We have witnessed the tremendous potential of the entertainment industry in developing solutions that benefit the education sector or how video game developers have uncovered new ways in which simulation, augmented reality, and 3D modelling can support industries such as healthcare and tourism. However, these unconventional uses of creative products and services pose challenges to the recognition and protection of property rights under current IP systems.
One of the recurring challenge has been bringing the gap between creatives and the world of IP, where legal and technical concepts can be complex to comprehend and apply. This is evident in the fact that a majority of creative entrepreneurs in LAC (65.2%) do not have IP rights due to their complexity and associated costs.
That is why the IDB also created the Intellectual Property Guide for Honduran Creative Entrepreneurs, a comprehensive resource filled with key elements, practical examples, and valuable insights tailored to the most common IP needs and concerns of creative entrepreneurs and Small- and Medium-sized Enterprises (SMEs). While the guide focuses on Honduras and considers specific legal and administrative aspects of the country, it serves as a valuable tool for any Latin American and Caribbean creative seeking success in their business (watch the recording of the Guide launch event here, in Spanish).

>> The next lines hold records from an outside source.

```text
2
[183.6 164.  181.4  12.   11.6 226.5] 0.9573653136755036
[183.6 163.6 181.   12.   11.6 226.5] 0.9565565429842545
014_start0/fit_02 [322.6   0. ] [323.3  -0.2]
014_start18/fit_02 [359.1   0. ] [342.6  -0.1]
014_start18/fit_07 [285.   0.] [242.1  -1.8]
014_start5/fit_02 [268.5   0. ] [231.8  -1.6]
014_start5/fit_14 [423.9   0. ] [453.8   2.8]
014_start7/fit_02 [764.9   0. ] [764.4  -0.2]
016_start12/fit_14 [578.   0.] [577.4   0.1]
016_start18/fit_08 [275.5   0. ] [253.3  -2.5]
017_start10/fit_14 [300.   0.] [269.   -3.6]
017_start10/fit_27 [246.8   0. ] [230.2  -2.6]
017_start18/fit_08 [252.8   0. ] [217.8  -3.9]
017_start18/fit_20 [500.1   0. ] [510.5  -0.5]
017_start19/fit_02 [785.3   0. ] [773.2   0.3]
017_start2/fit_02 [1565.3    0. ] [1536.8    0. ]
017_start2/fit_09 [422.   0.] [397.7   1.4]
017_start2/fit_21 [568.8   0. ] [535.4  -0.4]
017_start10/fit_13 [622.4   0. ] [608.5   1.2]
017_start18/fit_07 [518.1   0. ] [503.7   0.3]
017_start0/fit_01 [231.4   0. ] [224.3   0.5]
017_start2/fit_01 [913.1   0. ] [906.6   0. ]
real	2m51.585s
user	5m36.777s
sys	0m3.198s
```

As part of the IDB’s commitment to supporting the creative industries and boosting the growth of creative enterprises in the LAC region surges the Creative Tech Lab (CTL), a collaborative tool that brings together an eclectic mix of individuals interested in shaping the future of the creative industries. The CLT exposes creative entrepreneurs to digital technologies that can generate and enhance sustainable revenue streams. The tool has already been successfully piloted in the Caribbean, including Jamaica (2019), Haiti (2020), and Trinidad and Tobago (2021), and an updated methodology is currently being developed to scale it up across the LAC region (stay tuned!). During the Jamaica edition, for example, one of the prototypes created was an innovative mobile application that addresses a common challenge in music collaboration: ownership. The app provides support to help collaborating songwriters, artist, and producers by simplifying the management and splitting of contributions to new songs through the generation of convenient split agreements.
It is worth noting that, despite the inherent link between IP and the creative economy, only a few countries in the region have integrated both areas into the public policies. Achieving this integration requires collaborative and coordinated efforts from all stakeholders in the creative ecosystem, particularly within the public sector. The aforementioned publications serve as a starting point and provide reference information on the available tools to make IP a consistent element that drives the development of the region’s creative economy.